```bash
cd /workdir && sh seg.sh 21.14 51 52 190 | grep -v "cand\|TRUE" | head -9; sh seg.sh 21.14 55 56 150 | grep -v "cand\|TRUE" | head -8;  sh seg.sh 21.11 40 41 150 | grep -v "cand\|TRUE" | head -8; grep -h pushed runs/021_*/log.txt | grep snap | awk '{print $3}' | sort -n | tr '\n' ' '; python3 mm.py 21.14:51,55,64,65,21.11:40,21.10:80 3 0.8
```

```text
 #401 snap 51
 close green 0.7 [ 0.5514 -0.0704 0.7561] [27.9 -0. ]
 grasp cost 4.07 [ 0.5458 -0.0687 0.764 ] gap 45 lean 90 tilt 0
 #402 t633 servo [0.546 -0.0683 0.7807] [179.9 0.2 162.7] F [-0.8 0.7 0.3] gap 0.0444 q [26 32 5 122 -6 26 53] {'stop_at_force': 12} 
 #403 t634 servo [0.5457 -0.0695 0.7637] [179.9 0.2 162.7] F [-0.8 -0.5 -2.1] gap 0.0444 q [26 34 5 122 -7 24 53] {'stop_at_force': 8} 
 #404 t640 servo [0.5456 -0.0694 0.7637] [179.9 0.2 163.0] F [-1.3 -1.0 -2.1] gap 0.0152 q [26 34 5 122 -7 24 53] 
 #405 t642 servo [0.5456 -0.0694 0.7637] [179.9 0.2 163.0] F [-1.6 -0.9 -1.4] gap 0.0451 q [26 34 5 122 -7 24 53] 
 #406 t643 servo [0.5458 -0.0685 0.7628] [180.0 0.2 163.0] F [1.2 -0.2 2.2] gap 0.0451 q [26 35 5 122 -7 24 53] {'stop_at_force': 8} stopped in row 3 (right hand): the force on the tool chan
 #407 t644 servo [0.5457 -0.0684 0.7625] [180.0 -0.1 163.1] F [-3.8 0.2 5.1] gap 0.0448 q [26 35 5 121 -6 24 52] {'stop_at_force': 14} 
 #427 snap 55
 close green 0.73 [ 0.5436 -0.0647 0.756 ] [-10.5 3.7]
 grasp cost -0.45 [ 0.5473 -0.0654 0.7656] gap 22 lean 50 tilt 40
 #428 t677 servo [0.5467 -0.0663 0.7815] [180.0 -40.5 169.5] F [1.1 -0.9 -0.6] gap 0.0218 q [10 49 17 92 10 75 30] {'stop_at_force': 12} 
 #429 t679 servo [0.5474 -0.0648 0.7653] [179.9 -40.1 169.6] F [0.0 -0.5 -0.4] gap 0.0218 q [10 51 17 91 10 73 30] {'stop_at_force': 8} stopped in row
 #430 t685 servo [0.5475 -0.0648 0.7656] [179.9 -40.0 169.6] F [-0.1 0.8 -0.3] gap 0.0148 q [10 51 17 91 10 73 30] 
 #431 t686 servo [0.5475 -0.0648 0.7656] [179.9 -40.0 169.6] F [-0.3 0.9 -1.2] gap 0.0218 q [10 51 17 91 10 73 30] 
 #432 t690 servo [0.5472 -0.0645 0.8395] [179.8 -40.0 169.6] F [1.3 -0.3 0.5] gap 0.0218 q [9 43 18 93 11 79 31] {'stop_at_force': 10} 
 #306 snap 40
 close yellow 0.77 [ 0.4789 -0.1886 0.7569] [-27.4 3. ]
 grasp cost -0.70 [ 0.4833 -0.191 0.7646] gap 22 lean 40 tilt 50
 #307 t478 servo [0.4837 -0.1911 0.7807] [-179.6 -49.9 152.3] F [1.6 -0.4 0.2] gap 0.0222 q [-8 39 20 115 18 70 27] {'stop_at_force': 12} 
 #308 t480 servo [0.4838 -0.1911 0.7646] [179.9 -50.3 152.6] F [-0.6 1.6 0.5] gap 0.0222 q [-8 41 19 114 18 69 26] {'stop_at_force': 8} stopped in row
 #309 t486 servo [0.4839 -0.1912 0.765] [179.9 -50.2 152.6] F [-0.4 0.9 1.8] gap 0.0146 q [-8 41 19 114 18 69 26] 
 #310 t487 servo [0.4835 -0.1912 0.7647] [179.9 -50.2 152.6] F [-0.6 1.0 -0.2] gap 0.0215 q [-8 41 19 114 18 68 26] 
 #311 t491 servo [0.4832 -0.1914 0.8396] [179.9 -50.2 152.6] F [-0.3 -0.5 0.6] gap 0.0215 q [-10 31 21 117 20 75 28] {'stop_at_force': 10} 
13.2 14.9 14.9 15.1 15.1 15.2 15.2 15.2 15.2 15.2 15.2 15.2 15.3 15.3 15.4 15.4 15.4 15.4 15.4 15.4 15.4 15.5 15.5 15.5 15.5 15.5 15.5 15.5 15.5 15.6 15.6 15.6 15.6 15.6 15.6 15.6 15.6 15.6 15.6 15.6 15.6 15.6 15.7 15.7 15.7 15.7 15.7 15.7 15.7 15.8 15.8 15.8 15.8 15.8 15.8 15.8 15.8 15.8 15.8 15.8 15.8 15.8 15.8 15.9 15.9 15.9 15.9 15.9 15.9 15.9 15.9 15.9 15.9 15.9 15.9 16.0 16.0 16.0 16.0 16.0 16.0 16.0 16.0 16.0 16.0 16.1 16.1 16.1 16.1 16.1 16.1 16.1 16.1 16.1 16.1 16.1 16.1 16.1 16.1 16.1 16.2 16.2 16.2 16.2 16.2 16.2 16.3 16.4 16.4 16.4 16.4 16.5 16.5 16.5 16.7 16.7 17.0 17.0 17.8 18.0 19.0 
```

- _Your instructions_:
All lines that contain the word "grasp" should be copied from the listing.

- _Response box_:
 grasp cost 4.07 [ 0.5458 -0.0687 0.764 ] gap 45 lean 90 tilt 0
 grasp cost -0.45 [ 0.5473 -0.0654 0.7656] gap 22 lean 50 tilt 40
 grasp cost -0.70 [ 0.4833 -0.191 0.7646] gap 22 lean 40 tilt 50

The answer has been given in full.